We've been spending decades fixing filesystem races that arise from
cases where people use temporary files in world-writable directories.
You have to get a half dozen things exactly correct in order to use
/tmp.  Why take the risk?  Doesn't every normal (human) user account
have a home directory that is already protected?


> Just to clarify:
> 1. vim creates a swap file applying user's umask.
>    Tested with vim on ArchLinux and vi on Fedora, if your vim doesn't do that,
>    the corresponding package is broken.

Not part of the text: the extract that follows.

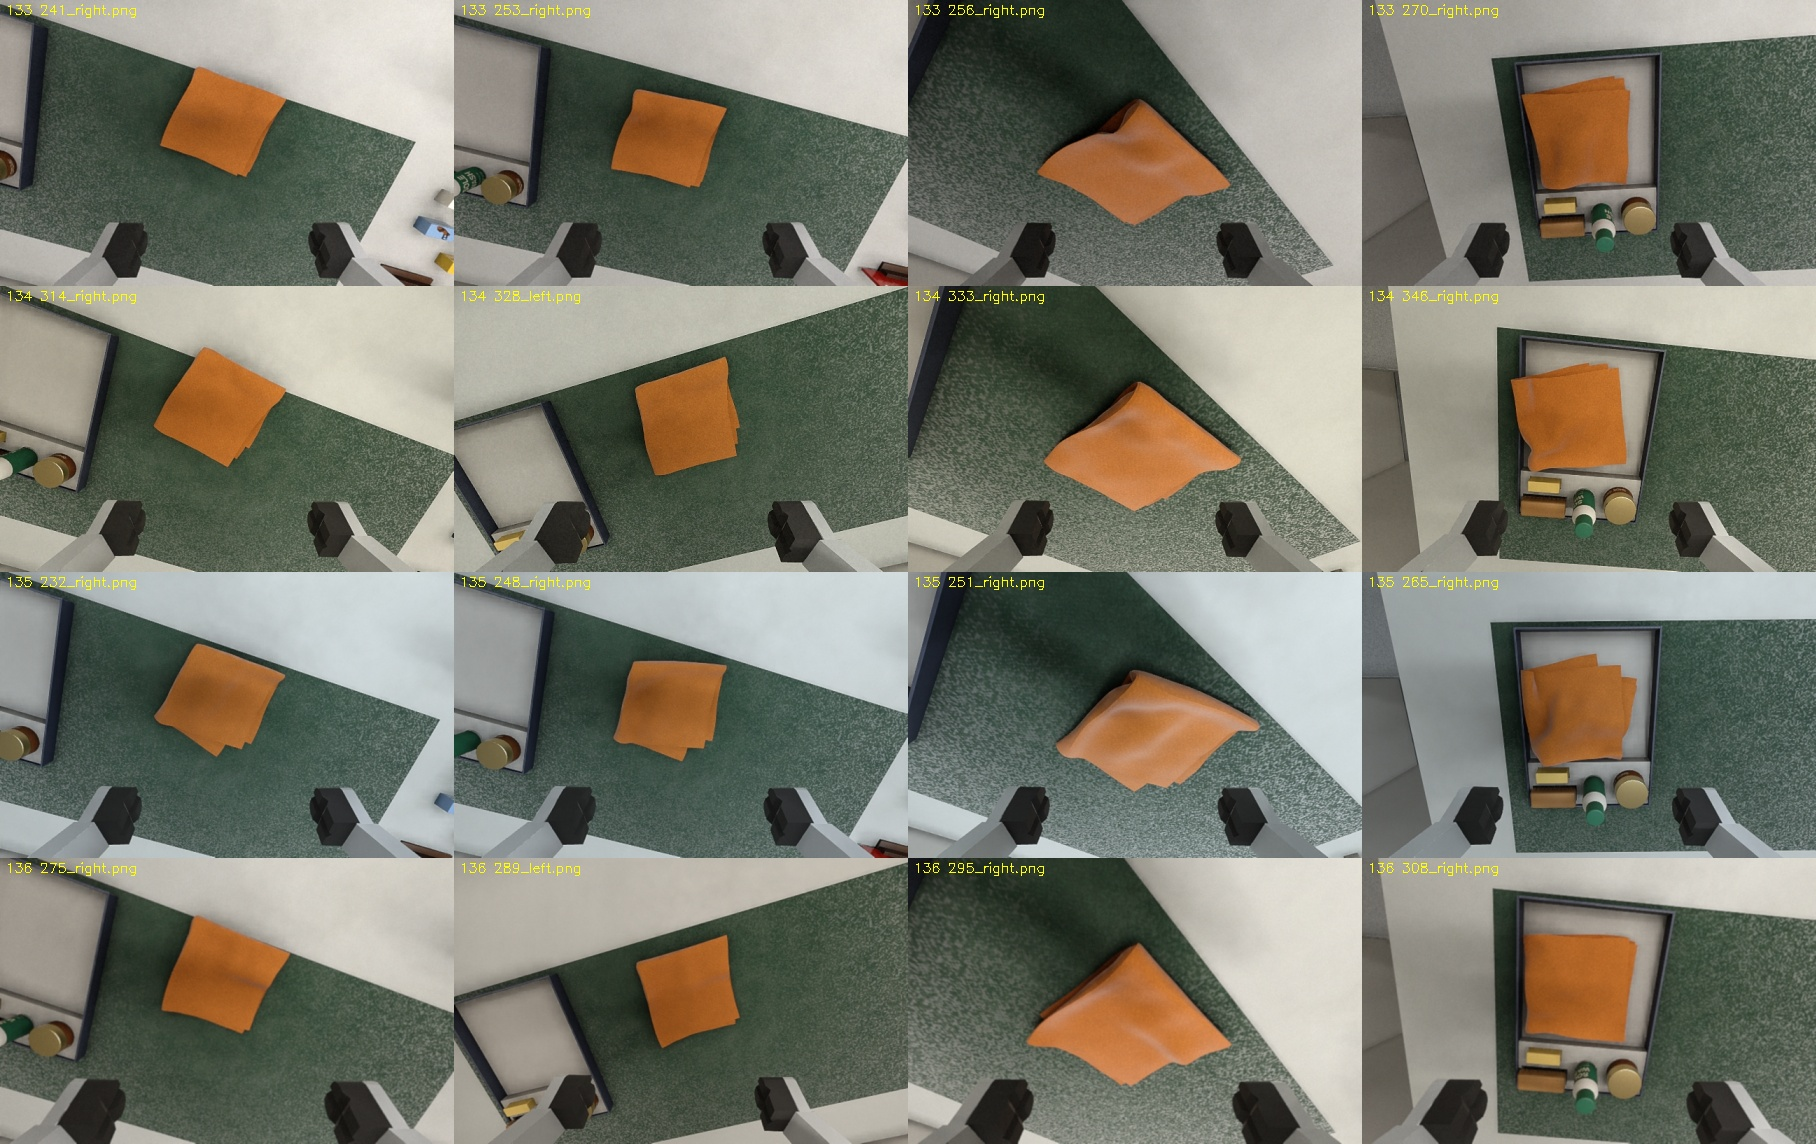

Glad to hear at least some implementations are safe.  But that is just
one of several potential issues.


> 2. It is totally OK to edit files in /tmp or /dev/shm or /var/tmp.
>    The described "attack" when someone plants a /tmp/file.swp before another
>    user edits /tmp/file is not going to work because vim will complain that the
>    swap file already exists.

I hope they got the TOCTOU correct...

And as Alexander pointed out, /tmp is a bad place to put recovery
files because everything is often wiped from /tmp at reboot.  


What's wrong with ~/.vim/ ??  You've argued that /tmp is OK, but
haven't given a reason why ~/.vim/ is bad.  I suppose you could argue
that ~/.vim/{full-system-path-of-file} could get too long for the
underlying filesystem.  Fine, then store these files as
~/.vim/{hmac-sha-256-of-full-system-path} and call it a day.